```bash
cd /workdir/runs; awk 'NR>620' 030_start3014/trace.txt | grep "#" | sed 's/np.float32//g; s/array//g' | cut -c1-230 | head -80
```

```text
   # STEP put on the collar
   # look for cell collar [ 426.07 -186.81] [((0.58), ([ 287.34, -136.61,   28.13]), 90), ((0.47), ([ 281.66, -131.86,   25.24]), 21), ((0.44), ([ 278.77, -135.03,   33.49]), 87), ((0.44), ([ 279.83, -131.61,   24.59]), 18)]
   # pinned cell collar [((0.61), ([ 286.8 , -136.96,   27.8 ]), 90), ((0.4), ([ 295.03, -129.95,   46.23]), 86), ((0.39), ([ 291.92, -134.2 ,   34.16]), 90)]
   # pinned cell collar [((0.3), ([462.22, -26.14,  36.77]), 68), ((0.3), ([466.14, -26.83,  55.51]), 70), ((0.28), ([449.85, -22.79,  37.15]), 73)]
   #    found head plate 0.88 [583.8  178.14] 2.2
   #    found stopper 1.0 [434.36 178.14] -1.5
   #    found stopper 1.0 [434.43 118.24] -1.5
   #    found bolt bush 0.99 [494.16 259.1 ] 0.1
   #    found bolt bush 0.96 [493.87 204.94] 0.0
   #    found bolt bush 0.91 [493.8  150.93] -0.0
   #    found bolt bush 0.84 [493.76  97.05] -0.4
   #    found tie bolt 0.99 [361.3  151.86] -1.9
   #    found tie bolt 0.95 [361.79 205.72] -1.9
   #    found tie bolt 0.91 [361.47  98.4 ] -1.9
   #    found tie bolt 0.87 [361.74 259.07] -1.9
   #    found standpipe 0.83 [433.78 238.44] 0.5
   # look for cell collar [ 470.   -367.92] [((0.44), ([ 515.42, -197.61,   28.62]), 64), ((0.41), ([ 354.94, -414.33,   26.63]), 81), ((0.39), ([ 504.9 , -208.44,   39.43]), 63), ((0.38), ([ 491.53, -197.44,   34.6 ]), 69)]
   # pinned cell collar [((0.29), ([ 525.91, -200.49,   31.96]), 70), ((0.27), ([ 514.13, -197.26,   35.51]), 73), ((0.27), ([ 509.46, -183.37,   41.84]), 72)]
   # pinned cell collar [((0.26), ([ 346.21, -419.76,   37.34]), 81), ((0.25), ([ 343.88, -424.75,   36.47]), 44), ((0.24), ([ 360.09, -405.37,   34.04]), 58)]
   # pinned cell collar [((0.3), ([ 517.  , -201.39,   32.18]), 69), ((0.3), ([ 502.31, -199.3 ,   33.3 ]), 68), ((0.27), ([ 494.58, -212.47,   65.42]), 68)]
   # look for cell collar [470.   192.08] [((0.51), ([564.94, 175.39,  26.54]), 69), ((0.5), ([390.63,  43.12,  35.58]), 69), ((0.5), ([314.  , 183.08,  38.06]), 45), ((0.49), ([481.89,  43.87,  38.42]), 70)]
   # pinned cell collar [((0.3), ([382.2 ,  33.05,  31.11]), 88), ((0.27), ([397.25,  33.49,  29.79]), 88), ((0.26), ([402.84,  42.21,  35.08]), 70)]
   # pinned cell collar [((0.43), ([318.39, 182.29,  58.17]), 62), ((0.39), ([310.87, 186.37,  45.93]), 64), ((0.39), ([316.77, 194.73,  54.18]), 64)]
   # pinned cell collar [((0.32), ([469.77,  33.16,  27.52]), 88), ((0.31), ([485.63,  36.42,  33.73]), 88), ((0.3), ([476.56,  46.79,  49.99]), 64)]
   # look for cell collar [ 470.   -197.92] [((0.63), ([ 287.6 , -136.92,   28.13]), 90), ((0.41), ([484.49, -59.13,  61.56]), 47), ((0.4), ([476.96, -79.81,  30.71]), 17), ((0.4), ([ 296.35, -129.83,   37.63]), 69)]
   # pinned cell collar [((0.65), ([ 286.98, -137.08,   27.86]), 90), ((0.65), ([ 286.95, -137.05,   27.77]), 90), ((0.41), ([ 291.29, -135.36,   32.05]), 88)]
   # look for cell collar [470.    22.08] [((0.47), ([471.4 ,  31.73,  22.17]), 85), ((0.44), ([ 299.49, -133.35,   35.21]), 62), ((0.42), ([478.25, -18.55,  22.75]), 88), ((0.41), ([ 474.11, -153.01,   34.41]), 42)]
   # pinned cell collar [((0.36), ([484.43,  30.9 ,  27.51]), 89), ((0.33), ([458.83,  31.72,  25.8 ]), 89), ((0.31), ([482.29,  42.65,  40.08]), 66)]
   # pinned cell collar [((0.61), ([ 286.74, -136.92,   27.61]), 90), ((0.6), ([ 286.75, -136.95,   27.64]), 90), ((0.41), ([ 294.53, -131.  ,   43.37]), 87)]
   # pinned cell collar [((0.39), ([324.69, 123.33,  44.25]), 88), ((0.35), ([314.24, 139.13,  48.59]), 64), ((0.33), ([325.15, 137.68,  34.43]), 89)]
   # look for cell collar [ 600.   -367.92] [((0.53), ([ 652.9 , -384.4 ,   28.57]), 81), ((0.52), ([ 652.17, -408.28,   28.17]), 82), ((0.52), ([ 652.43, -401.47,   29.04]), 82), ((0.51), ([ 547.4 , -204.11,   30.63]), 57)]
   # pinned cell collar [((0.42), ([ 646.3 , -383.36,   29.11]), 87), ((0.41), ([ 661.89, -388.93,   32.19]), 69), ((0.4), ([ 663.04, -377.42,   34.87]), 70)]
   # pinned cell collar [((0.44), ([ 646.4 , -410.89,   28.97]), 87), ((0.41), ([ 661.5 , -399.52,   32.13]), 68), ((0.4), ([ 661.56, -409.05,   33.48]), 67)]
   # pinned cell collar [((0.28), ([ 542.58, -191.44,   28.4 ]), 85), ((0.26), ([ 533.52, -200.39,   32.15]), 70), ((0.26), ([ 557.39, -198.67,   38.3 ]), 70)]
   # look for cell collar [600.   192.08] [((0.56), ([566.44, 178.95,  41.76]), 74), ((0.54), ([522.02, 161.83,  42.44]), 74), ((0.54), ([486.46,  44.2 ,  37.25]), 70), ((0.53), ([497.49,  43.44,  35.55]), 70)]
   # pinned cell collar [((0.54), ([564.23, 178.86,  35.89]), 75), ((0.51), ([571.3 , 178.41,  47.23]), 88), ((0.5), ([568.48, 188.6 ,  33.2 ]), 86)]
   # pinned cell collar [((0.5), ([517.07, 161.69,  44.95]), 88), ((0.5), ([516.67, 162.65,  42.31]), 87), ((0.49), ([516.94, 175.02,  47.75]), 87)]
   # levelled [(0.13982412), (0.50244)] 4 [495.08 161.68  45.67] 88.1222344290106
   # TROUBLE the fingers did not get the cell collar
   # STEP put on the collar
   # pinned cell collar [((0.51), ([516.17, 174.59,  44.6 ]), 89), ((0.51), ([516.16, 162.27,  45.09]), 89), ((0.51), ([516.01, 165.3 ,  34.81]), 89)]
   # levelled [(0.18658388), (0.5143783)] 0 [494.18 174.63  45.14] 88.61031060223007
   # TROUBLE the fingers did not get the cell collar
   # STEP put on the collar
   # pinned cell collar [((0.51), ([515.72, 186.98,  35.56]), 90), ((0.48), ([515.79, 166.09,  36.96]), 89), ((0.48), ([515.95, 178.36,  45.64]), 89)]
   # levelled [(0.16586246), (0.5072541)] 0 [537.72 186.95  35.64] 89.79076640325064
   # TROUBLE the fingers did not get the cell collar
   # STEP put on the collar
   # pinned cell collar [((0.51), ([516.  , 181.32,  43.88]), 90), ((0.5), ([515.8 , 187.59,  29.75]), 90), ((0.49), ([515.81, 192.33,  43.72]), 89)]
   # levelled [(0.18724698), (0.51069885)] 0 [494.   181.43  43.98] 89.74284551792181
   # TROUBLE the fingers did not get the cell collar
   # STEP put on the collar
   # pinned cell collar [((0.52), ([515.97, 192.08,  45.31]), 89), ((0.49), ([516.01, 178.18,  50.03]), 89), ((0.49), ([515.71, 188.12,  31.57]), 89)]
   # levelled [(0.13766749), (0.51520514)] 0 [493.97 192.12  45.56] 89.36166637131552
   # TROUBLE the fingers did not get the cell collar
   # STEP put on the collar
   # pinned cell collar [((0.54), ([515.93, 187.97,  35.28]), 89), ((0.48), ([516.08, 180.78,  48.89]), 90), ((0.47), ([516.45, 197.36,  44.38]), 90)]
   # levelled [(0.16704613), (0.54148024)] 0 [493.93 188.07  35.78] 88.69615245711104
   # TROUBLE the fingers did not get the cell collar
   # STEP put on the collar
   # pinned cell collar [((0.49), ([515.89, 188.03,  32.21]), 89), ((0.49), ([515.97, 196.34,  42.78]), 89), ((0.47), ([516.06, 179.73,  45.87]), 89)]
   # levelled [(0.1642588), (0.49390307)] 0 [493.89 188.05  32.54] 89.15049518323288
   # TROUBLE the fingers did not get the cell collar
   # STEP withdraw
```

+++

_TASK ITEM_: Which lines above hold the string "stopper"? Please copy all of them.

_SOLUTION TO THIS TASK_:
   #    found stopper 1.0 [434.36 178.14] -1.5
   #    found stopper 1.0 [434.43 118.24] -1.5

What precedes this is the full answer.